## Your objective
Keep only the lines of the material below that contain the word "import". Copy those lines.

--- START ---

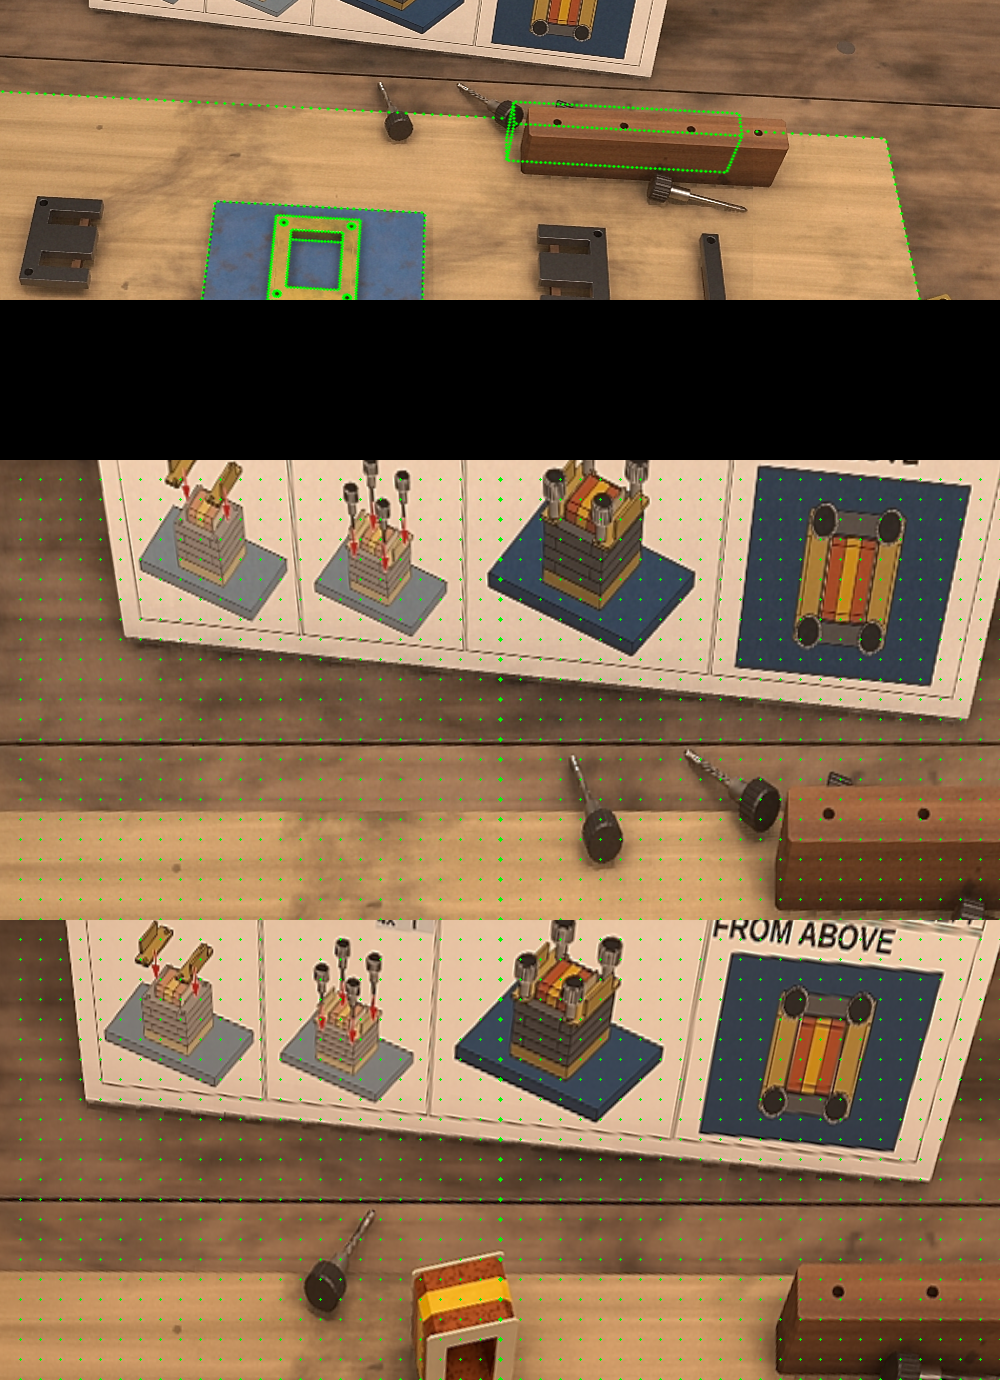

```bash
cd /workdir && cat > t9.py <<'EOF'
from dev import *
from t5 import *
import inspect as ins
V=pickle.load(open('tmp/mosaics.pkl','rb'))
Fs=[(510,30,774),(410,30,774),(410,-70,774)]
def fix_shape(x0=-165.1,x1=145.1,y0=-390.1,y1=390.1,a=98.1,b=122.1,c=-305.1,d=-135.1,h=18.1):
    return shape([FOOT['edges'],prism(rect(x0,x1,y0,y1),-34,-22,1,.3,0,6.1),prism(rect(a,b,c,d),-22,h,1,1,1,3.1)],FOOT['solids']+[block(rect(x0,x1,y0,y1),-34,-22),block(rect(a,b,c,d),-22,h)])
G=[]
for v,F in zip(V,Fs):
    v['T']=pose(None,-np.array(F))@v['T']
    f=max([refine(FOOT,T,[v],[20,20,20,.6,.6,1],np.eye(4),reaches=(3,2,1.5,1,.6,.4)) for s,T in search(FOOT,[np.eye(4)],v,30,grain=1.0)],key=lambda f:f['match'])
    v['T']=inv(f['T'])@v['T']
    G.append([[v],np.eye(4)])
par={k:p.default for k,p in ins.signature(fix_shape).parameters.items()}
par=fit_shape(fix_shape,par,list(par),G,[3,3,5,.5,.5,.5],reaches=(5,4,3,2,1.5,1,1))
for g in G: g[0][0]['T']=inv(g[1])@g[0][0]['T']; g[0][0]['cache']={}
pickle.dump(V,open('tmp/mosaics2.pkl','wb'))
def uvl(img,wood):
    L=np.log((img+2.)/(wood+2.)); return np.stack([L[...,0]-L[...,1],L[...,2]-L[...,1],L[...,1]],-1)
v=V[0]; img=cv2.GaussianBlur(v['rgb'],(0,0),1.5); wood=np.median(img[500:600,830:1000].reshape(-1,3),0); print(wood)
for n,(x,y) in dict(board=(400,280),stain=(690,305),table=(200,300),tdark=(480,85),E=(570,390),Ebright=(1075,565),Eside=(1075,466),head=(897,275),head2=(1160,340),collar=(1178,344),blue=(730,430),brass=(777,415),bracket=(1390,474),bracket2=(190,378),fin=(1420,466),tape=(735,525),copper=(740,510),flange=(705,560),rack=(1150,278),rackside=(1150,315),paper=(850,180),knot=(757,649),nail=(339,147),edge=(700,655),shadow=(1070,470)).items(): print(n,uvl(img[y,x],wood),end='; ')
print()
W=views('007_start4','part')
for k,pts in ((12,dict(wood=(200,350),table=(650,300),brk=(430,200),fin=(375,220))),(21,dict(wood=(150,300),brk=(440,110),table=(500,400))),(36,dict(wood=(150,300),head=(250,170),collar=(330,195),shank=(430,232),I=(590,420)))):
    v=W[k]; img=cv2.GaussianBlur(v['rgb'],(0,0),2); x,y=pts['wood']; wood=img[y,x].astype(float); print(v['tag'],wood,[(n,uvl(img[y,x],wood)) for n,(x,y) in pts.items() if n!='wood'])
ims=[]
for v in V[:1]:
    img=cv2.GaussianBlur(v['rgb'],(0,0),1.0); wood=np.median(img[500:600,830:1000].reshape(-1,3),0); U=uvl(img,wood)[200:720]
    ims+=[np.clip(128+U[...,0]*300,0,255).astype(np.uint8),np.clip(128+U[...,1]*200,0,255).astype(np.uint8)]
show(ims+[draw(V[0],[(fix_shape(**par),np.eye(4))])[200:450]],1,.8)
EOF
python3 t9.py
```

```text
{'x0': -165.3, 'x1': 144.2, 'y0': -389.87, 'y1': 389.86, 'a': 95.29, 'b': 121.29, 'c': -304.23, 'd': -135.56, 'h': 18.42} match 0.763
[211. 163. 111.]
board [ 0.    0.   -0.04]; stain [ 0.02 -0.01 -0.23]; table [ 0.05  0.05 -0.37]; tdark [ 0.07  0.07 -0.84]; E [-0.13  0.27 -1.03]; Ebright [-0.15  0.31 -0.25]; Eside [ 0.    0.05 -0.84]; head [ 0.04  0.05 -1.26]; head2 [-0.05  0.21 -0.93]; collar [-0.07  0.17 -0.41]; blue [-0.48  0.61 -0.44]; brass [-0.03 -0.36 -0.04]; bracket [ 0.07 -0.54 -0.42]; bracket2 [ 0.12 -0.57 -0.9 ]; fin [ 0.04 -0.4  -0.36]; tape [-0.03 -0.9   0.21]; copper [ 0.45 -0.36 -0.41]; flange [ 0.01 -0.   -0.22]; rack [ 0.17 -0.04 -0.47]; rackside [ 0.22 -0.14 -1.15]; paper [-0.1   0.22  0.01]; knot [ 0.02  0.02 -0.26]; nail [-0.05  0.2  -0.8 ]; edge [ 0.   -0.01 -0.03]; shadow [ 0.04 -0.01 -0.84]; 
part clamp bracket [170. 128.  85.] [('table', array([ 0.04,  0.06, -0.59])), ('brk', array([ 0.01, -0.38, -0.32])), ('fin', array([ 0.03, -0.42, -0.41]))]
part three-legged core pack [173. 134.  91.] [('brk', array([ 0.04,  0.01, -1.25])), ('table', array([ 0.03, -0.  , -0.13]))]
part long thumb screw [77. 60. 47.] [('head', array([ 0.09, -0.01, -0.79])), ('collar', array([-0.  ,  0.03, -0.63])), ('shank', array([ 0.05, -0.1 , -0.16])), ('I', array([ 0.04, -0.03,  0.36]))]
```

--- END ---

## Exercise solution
from dev import *
from t5 import *
import inspect as ins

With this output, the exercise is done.